State government may eschew the practice of providing letters of comforts and where letter of comfort from state government is required, credit enhancement may be provided through explicit guarantees within the overall limit fixed for the purpose. As regards letters of comfort provided in past, full details may be disclosed in the budget documents and may be included in reckoning the ceiling on guarantees.

Comprehensive information on guarantees as also letters of comfort wherever issued should be disclosed by the state governments in the budget at a glance on as contemporaneous a basis as possible.

The committee has recommended that the proposal for ceiling on guarantees using whichever parameter the state government feels is appropriate for it, should be brought to the legislature before the next year's budget formulation exercise say, by September, so that the ceiling can be debated and legislated upon.

Mechanisms providing for automatic debit of state government accounts run the risk of there being insufficient funds relative to such pre-emption and minimum obligatory payments such as salaries, pensions, amortisation and interest payments. Reservations have also been expressed to such arrangements on other grounds as well.
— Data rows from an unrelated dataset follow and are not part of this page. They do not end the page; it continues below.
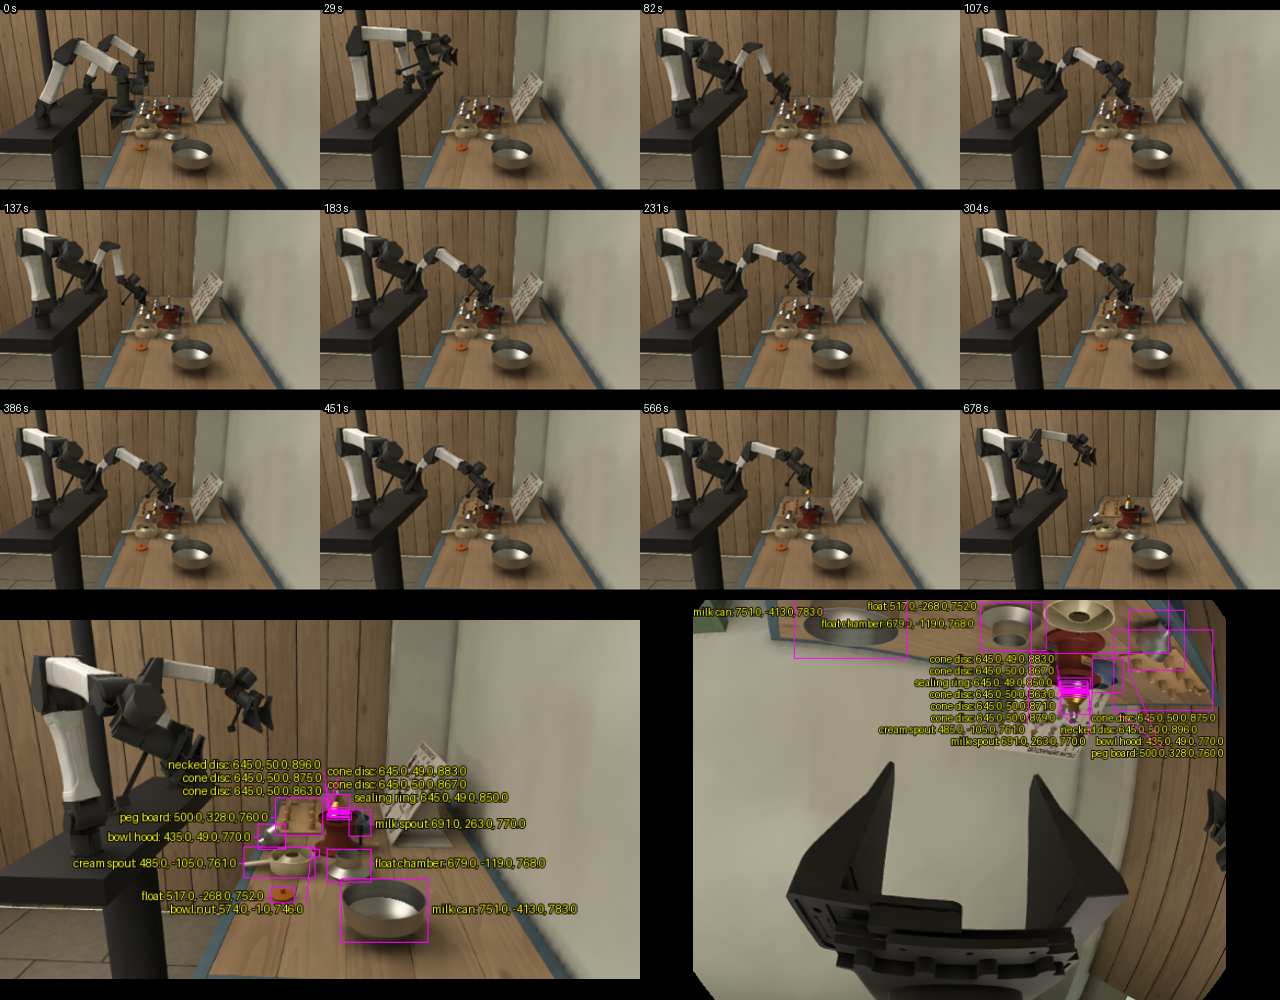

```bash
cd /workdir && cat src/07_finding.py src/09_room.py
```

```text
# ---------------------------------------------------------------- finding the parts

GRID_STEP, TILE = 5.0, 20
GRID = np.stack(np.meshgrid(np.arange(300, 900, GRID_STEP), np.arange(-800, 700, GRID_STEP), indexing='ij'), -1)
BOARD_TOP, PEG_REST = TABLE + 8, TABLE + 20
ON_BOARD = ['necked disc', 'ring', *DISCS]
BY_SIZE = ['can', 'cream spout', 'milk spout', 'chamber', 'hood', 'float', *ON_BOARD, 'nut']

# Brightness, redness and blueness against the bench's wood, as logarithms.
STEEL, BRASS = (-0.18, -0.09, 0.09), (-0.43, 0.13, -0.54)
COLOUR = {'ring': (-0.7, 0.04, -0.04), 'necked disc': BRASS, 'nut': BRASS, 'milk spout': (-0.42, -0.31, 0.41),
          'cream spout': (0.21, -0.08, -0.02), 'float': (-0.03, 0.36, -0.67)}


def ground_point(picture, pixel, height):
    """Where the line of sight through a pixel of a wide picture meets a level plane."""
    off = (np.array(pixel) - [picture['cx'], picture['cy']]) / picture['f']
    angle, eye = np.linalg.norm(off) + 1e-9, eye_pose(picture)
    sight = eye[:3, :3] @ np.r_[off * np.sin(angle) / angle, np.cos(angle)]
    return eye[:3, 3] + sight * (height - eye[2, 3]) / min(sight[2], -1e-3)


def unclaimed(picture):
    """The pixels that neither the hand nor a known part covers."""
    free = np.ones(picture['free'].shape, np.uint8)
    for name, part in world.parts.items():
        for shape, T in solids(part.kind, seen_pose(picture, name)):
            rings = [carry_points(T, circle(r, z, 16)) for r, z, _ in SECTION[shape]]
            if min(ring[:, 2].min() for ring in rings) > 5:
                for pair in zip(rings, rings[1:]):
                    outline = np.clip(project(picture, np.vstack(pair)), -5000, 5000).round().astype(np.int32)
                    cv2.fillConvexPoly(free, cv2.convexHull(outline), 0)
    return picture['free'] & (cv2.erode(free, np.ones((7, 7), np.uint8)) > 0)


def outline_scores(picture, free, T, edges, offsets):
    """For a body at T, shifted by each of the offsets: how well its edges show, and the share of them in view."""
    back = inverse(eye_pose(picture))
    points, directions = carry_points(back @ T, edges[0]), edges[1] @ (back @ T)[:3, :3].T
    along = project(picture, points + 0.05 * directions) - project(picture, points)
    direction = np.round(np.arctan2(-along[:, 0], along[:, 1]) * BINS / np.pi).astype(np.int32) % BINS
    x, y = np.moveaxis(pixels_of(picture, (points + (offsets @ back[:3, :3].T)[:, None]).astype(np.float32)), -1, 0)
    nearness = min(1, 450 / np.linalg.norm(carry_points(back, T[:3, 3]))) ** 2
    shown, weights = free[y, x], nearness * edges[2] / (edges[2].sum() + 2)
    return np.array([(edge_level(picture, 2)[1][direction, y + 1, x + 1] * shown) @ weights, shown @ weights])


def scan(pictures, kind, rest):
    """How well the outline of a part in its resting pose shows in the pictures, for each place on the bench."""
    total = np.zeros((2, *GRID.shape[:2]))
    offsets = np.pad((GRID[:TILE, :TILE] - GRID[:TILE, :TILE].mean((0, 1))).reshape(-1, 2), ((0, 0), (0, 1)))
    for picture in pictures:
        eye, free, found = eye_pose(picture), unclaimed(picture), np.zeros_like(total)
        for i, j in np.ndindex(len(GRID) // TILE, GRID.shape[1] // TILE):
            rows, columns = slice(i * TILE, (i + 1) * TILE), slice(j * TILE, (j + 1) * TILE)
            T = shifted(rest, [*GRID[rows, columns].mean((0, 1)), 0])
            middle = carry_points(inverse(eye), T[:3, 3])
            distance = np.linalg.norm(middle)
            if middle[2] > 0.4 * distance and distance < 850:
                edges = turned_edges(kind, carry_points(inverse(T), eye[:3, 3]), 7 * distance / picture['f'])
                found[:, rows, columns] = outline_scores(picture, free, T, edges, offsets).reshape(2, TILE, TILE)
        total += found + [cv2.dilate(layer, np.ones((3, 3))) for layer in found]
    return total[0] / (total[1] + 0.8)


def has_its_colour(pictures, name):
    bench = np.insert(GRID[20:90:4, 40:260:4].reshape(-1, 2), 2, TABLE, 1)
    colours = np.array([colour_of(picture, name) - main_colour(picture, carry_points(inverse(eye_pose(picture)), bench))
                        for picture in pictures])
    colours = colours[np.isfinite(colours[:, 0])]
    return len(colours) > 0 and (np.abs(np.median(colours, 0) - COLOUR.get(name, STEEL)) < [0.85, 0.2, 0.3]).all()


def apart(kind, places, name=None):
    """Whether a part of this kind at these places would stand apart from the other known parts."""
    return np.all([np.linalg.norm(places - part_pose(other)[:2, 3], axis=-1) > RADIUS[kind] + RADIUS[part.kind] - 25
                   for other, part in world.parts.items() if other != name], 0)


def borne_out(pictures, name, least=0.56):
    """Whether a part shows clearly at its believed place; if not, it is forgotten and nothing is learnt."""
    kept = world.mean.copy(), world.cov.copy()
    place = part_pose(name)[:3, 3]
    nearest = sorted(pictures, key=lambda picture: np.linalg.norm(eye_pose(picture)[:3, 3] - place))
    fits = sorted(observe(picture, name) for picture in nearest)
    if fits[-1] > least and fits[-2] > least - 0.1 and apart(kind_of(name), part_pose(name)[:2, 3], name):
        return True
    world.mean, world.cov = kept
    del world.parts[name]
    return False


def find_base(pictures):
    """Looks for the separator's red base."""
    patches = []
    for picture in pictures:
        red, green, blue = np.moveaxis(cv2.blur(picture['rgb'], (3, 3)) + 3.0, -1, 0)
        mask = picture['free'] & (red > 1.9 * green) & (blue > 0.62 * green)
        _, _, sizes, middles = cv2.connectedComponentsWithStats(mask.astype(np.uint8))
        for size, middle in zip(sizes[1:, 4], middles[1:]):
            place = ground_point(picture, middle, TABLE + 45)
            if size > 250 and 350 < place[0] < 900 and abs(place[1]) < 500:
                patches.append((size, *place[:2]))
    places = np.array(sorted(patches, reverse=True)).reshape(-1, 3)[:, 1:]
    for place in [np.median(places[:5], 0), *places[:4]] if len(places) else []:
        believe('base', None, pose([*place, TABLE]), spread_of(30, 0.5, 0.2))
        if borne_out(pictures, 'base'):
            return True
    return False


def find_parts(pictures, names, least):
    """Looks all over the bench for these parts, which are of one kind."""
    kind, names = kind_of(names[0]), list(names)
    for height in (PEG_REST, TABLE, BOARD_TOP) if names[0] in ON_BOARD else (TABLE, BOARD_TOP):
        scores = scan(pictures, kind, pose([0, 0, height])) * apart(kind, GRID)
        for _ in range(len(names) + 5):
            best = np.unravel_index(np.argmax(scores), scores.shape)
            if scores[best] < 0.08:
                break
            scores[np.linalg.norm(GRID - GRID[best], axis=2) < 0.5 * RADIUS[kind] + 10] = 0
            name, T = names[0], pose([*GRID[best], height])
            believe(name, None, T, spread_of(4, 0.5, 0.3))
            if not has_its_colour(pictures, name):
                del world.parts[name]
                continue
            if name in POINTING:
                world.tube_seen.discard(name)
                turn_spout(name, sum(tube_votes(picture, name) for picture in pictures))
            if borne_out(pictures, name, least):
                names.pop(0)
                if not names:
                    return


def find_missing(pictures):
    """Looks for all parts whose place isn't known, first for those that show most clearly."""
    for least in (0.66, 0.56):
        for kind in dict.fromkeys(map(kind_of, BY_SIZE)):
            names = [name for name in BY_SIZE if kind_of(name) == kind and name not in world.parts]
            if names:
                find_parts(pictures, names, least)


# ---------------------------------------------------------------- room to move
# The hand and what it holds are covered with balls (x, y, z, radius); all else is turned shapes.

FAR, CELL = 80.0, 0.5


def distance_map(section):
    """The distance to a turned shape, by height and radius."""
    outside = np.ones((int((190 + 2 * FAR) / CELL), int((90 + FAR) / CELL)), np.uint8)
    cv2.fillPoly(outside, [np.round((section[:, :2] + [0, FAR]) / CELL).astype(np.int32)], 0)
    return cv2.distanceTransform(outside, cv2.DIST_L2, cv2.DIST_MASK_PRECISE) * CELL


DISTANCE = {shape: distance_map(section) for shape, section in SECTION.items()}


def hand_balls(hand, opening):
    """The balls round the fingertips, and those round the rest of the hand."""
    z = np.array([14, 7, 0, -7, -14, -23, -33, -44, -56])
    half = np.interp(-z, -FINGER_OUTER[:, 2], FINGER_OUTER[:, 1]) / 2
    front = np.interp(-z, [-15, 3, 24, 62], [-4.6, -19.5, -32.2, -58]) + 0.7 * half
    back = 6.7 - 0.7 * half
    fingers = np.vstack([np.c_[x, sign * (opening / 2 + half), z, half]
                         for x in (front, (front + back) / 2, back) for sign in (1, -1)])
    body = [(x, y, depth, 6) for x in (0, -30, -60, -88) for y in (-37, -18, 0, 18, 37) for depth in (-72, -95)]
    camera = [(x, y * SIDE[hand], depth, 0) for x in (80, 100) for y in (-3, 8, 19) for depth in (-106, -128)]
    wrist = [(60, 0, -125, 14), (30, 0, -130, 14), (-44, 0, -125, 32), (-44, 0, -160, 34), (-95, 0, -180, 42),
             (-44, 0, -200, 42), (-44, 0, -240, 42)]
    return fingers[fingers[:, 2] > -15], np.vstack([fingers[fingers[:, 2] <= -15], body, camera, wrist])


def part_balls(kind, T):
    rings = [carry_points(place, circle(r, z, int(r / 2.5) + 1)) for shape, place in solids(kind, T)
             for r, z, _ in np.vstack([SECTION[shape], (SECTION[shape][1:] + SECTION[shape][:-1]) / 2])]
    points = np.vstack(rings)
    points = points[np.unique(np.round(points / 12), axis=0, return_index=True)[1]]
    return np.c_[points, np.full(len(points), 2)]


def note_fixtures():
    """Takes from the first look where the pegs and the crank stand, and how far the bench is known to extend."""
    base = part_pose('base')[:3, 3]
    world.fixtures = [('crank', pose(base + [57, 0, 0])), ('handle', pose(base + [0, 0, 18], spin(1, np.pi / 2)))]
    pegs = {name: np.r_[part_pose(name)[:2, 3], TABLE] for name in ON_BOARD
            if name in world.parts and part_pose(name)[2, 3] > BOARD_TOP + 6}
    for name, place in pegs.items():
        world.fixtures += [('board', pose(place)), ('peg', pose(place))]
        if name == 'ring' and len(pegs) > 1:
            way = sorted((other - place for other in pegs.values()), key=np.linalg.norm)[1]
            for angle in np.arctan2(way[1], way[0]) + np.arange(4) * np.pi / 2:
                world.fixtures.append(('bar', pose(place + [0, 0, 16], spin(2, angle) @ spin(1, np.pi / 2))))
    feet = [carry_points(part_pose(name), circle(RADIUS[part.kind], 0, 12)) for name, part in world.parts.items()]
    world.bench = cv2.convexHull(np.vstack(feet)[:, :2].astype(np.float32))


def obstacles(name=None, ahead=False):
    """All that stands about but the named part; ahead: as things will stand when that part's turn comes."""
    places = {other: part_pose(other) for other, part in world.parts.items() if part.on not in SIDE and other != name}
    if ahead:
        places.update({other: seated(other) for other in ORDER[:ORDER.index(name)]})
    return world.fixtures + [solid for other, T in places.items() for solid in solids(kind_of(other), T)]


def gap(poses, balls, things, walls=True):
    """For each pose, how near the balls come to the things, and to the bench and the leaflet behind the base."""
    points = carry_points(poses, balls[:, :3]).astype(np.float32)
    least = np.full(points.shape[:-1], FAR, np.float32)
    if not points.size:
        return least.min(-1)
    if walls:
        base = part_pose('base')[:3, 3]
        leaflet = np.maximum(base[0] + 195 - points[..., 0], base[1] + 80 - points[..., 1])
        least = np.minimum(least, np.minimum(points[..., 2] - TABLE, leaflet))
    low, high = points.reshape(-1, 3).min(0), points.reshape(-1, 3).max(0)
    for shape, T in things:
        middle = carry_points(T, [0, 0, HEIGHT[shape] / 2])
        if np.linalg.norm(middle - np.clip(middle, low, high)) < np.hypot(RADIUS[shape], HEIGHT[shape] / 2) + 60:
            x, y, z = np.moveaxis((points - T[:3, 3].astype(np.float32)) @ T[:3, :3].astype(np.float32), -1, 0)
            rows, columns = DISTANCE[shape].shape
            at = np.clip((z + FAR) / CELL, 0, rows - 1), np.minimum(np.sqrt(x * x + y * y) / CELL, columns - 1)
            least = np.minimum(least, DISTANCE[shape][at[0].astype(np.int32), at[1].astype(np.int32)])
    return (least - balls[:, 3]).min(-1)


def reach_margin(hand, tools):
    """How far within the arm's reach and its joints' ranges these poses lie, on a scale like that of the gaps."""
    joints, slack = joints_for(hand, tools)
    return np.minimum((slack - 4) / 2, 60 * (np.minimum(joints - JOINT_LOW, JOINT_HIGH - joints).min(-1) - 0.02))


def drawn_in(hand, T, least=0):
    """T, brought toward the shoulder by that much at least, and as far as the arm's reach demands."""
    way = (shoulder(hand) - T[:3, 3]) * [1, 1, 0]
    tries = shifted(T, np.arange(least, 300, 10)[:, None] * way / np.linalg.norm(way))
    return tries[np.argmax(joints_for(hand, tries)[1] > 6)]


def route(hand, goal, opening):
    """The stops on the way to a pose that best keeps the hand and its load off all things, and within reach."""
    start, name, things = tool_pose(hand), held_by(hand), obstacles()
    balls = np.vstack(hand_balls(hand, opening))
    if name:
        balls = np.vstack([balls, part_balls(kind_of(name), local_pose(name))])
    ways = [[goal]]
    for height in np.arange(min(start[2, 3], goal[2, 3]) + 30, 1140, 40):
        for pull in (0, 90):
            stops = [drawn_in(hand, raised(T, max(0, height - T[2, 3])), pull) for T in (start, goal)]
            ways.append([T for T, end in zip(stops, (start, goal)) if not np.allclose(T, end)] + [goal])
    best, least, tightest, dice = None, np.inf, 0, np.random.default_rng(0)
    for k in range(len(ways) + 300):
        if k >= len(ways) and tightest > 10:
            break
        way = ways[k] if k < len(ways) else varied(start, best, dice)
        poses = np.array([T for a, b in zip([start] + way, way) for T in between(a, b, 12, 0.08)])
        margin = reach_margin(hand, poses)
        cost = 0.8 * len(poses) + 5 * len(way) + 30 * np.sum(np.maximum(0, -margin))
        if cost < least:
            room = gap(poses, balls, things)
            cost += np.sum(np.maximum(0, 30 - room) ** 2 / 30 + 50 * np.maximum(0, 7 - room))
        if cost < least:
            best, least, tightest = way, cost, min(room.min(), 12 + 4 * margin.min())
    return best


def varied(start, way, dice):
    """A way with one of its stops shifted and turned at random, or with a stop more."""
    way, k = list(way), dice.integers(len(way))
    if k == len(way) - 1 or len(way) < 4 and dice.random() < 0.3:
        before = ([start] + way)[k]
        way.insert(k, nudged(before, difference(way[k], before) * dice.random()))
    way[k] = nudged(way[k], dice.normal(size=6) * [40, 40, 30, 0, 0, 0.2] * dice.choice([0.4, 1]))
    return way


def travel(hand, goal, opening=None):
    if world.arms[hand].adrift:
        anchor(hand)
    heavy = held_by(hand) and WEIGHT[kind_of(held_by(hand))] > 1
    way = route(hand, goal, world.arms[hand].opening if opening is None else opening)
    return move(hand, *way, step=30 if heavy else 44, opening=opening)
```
Debit amounting to expenditure has to be authorised by state legislature in its budget and such automatic debits being uncertain cannot be specifically authorised. Recourse to automatic debit mechanisms should therefore be subjected to great circumspection.

Structured payment arrangements provide mechanisms for assured payment by state governments even where there is no guarantee whereas under guarantees issued by the state governments there is no such mechanism. Such arrangements should be discouraged as the financing decision is then not based on the intrinsic viability of the project but the availability of such assured payment arrangement.

Simultaneous with prescribing a ceiling on guarantees and ensuring selectivity in issuing guarantees, such structured payments should be included in the guarantees reported and subject to the limits fixed by the states.

State governments should encourage the state electricity boards to build up a risk fund to handle the contingent liability on account of exchange risk under escrow account arrangements provided to IPPS.

Along with disclosure of guarantees, states should also disclose the revalued liabilities of the state electricity boards under IPPS or similar arrangements for other utilities. Standardisation of guarantee documents though desirable would be difficult. Each state government could, however, evolve its own standard documentation for guarantees.

The guarantee fee should be so structured that the receipts from such fees will take care of the devolvement. Guarantee fees should be invariably charged, appropriately calculated and properly accounted for. The charging of guarantee fee should be rationalised and each state should set up a contingency fund or make some provision for discharging the development under guarantees. The fees collected should be credited to the fund set up for the purpose.